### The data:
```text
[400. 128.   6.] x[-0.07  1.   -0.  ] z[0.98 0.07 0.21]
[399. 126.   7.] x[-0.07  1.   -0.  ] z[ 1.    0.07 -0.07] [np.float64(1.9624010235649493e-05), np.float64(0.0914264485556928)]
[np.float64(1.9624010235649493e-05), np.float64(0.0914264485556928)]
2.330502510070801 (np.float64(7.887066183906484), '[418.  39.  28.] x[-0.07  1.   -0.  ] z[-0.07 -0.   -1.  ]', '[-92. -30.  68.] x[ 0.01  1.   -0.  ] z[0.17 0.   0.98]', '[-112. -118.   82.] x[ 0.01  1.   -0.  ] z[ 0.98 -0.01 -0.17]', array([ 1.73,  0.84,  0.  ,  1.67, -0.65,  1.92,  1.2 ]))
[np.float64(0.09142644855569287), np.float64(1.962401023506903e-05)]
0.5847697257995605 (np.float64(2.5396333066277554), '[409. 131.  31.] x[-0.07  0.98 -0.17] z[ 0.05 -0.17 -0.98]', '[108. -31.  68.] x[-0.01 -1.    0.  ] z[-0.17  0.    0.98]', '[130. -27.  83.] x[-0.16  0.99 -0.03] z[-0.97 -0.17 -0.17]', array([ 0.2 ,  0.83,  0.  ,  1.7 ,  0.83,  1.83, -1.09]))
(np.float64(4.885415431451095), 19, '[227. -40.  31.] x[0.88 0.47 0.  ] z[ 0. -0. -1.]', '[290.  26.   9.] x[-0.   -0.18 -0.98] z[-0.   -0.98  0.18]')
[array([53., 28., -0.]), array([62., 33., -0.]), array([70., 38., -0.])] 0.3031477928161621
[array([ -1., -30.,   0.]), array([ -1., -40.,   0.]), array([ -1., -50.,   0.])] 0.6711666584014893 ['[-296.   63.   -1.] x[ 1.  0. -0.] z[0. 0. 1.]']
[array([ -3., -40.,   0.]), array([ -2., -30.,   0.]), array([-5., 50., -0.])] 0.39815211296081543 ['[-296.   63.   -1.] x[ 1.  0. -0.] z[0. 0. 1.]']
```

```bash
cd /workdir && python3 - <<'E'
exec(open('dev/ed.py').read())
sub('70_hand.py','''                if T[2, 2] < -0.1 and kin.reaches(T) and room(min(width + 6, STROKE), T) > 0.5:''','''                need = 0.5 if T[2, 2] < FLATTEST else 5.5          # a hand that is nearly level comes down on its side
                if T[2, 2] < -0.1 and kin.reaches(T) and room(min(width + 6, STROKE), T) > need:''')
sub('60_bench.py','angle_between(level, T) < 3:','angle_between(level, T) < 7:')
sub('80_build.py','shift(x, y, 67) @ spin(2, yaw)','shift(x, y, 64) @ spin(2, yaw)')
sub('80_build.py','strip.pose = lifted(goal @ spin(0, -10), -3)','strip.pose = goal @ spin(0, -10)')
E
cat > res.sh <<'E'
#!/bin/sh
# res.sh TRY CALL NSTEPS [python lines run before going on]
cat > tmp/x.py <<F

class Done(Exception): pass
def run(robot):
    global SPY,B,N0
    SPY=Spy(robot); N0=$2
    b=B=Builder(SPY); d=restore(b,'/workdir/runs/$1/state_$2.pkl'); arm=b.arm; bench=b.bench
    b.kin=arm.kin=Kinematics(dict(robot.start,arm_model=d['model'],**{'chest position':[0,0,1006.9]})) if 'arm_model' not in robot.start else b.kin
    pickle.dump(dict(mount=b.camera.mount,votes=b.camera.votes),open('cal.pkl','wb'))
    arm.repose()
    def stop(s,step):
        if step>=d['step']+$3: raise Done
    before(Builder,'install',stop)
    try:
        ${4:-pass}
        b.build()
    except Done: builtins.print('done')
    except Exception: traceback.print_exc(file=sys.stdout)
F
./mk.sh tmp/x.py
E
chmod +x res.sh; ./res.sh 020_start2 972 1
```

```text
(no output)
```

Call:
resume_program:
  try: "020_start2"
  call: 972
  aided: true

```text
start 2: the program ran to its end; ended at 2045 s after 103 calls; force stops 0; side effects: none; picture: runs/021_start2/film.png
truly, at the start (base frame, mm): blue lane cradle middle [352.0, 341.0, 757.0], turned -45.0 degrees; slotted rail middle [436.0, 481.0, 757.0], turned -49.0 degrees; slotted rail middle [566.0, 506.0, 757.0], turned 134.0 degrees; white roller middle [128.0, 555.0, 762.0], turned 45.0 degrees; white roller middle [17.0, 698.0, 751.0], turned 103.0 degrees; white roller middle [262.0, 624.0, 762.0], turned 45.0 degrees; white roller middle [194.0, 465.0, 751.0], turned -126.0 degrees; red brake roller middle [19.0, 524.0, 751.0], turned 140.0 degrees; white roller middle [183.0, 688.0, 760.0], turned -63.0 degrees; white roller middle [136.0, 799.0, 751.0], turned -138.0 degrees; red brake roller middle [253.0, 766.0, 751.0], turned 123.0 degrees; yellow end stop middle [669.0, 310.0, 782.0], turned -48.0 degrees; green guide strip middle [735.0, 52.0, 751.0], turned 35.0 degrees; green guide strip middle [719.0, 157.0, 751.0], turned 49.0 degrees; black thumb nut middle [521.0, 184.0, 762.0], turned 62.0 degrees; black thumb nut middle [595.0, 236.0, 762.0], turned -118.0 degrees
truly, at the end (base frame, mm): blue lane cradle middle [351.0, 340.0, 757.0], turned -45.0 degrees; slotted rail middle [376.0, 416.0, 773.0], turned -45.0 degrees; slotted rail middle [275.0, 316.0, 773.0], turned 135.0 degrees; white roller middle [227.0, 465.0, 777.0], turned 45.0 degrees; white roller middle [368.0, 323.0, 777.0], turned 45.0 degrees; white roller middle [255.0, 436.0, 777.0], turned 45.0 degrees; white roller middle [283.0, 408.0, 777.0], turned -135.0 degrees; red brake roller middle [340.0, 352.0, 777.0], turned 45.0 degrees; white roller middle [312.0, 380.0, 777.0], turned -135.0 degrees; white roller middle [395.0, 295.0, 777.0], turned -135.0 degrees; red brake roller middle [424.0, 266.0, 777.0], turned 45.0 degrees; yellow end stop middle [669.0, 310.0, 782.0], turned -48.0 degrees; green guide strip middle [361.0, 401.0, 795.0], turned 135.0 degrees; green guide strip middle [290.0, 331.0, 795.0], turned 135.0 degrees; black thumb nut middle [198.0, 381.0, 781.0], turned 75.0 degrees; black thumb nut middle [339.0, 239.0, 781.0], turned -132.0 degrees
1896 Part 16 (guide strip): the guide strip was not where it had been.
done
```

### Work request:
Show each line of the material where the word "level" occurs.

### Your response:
sub('70_hand.py','''                if T[2, 2] < -0.1 and kin.reaches(T) and room(min(width + 6, STROKE), T) > 0.5:''','''                need = 0.5 if T[2, 2] < FLATTEST else 5.5          # a hand that is nearly level comes down on its side
sub('60_bench.py','angle_between(level, T) < 3:','angle_between(level, T) < 7:')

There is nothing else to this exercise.